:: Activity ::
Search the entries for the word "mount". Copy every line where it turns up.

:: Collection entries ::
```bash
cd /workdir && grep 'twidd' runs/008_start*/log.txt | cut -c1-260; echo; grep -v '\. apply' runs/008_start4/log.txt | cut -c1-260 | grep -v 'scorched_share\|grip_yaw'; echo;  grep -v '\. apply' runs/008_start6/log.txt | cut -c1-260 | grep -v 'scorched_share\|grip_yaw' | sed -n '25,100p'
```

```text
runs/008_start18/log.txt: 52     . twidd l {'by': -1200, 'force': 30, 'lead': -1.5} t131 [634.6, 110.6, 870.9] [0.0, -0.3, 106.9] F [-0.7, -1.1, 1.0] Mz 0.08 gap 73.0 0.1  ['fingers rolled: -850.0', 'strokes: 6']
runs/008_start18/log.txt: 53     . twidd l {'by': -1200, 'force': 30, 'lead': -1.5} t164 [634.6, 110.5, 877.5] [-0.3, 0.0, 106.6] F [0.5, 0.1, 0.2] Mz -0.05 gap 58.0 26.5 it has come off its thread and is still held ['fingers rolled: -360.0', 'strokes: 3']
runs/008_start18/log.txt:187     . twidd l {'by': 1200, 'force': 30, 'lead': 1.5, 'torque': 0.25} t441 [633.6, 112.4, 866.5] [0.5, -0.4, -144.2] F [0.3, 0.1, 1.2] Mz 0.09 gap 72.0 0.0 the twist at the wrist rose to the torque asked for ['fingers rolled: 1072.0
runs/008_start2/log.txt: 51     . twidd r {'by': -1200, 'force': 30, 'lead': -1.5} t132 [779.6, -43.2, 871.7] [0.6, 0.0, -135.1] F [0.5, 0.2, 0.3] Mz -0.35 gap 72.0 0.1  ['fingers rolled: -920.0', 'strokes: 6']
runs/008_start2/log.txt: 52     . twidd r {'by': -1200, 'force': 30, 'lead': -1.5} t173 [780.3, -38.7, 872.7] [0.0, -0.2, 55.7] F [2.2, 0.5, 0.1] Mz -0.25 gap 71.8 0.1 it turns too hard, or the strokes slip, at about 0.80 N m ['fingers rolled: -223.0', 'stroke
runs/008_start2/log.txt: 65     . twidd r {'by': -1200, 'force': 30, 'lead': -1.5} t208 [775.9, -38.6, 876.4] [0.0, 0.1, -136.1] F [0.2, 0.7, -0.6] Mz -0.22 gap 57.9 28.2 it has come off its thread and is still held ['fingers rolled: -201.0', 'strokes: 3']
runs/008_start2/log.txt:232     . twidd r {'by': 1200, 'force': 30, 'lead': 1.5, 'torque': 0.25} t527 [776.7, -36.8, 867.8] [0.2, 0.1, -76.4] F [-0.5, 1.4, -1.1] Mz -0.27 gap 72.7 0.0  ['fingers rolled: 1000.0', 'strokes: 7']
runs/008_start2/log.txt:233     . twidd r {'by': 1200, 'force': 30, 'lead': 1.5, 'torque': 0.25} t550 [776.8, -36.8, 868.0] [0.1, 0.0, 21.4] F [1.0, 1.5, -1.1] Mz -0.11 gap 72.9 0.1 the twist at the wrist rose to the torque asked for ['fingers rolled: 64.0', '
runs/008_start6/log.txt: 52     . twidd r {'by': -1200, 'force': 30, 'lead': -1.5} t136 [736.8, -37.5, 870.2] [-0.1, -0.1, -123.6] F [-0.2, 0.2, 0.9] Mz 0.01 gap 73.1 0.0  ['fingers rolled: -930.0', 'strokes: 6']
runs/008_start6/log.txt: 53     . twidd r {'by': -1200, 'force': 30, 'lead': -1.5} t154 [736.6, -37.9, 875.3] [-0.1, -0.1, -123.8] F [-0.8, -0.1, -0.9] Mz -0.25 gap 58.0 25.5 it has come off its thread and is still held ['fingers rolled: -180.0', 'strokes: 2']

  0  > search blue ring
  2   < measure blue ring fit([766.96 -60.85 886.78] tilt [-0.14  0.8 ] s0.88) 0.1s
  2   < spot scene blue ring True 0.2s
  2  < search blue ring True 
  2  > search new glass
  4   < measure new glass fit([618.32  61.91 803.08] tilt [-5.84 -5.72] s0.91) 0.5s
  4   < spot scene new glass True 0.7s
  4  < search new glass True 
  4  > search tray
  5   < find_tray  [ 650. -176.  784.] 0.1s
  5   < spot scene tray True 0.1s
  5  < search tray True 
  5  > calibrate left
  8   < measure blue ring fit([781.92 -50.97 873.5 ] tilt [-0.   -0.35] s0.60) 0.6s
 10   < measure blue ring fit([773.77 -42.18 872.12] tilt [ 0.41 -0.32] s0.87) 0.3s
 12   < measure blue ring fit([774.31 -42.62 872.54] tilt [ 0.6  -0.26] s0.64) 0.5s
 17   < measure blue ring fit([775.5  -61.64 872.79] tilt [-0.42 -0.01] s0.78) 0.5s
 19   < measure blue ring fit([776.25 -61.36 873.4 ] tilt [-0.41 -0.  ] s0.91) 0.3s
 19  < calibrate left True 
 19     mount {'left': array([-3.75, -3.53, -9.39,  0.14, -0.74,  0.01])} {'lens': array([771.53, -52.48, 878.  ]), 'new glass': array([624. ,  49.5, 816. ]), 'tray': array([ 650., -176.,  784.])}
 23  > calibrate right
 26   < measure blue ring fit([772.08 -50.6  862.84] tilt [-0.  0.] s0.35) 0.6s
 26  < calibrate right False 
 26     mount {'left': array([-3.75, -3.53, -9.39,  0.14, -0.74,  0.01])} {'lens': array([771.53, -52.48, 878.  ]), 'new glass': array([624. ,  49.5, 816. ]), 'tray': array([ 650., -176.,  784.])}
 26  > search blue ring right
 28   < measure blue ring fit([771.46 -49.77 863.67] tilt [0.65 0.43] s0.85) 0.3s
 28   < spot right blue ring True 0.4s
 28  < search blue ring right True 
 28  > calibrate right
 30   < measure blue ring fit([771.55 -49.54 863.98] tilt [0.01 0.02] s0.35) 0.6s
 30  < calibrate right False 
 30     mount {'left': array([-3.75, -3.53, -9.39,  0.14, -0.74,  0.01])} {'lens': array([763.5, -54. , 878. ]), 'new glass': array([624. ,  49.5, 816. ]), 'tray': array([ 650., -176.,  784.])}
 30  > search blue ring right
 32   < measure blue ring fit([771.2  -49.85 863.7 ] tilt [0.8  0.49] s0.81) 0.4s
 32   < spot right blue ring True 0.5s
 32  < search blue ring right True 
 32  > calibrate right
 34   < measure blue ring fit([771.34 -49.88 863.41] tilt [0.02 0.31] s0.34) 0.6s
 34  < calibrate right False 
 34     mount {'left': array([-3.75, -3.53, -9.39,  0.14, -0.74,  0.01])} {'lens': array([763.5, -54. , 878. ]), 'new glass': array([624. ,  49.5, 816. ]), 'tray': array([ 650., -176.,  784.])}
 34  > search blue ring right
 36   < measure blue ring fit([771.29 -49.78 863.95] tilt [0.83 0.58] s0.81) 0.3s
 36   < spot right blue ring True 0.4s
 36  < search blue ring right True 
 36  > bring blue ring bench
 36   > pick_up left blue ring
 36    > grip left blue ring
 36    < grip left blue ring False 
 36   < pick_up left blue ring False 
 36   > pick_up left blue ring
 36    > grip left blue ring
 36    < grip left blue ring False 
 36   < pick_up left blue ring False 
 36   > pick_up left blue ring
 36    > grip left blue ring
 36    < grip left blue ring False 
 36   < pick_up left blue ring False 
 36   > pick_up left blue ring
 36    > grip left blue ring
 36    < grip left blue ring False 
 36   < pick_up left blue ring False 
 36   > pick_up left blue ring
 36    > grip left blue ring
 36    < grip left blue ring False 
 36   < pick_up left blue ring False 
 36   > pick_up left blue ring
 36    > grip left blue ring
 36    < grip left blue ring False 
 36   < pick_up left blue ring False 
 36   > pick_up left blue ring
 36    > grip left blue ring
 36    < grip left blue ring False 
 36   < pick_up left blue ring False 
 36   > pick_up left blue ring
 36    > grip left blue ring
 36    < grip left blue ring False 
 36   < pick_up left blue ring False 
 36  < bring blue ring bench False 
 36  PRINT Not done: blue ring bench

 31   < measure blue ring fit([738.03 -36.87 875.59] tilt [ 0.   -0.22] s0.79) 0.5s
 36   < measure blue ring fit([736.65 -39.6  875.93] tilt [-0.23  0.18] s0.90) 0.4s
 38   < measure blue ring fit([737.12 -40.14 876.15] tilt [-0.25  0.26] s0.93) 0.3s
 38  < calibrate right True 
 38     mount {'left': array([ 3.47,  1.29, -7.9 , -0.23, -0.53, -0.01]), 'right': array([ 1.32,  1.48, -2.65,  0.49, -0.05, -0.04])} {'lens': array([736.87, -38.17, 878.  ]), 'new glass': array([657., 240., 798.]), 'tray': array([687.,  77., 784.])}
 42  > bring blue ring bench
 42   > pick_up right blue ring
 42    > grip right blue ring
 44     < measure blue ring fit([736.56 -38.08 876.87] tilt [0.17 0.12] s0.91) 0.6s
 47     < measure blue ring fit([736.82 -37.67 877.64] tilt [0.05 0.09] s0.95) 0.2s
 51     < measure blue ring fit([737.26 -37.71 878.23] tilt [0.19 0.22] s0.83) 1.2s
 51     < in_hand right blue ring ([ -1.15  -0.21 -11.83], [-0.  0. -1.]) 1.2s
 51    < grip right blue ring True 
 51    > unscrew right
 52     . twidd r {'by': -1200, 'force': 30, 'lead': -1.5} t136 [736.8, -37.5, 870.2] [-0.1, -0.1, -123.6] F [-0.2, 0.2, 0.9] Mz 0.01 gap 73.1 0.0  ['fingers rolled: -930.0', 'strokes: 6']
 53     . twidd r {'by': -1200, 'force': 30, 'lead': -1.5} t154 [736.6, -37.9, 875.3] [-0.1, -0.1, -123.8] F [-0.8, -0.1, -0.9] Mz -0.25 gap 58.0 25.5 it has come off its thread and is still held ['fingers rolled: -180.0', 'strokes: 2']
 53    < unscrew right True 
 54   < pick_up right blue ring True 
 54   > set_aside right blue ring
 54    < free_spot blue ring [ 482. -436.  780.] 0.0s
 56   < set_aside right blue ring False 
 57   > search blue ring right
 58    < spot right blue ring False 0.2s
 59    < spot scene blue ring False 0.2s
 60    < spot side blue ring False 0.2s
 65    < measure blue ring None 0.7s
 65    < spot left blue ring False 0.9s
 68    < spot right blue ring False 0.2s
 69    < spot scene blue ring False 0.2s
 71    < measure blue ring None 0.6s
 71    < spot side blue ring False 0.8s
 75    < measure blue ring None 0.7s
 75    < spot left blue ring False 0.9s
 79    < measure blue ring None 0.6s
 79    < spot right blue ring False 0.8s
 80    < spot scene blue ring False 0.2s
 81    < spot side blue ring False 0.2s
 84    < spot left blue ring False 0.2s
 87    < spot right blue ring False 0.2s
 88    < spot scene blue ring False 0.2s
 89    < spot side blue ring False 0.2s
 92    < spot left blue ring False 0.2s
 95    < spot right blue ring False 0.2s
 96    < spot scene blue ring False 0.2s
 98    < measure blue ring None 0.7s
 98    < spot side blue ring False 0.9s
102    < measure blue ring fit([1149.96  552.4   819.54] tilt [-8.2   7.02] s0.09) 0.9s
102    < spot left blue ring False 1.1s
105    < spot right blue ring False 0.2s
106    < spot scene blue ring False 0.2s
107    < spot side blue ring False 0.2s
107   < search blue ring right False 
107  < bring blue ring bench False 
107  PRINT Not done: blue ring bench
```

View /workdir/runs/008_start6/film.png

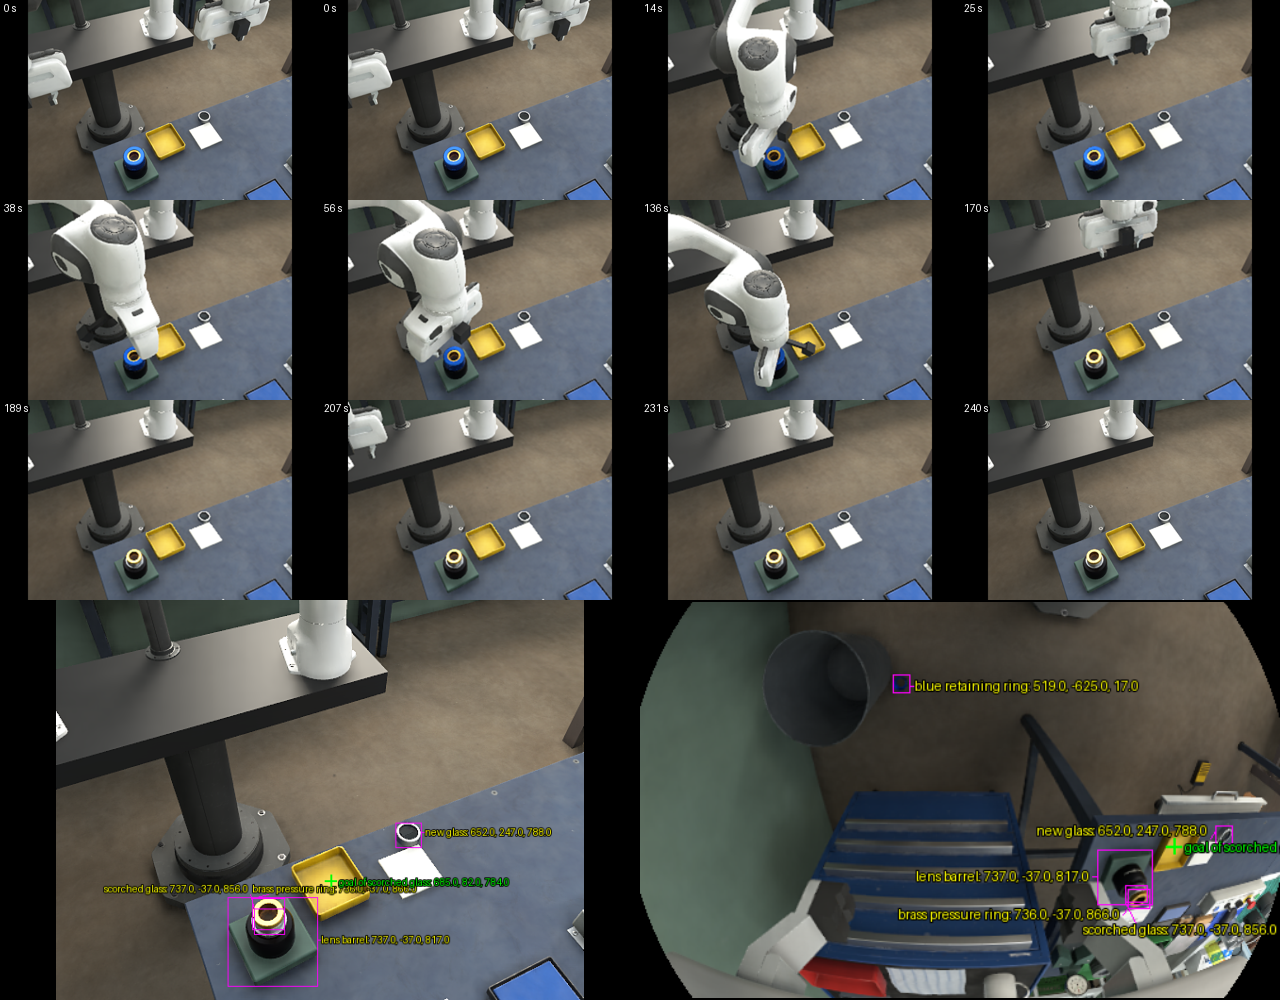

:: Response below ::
 19     mount {'left': array([-3.75, -3.53, -9.39,  0.14, -0.74,  0.01])} {'lens': array([771.53, -52.48, 878.  ]), 'new glass': array([624. ,  49.5, 816. ]), 'tray': array([ 650., -176.,  784.])}
 26     mount {'left': array([-3.75, -3.53, -9.39,  0.14, -0.74,  0.01])} {'lens': array([771.53, -52.48, 878.  ]), 'new glass': array([624. ,  49.5, 816. ]), 'tray': array([ 650., -176.,  784.])}
 30     mount {'left': array([-3.75, -3.53, -9.39,  0.14, -0.74,  0.01])} {'lens': array([763.5, -54. , 878. ]), 'new glass': array([624. ,  49.5, 816. ]), 'tray': array([ 650., -176.,  784.])}
 34     mount {'left': array([-3.75, -3.53, -9.39,  0.14, -0.74,  0.01])} {'lens': array([763.5, -54. , 878. ]), 'new glass': array([624. ,  49.5, 816. ]), 'tray': array([ 650., -176.,  784.])}
 38     mount {'left': array([ 3.47,  1.29, -7.9 , -0.23, -0.53, -0.01]), 'right': array([ 1.32,  1.48, -2.65,  0.49, -0.05, -0.04])} {'lens': array([736.87, -38.17, 878.  ]), 'new glass': array([657., 240., 798.]), 'tray': array([687.,  77., 784.])}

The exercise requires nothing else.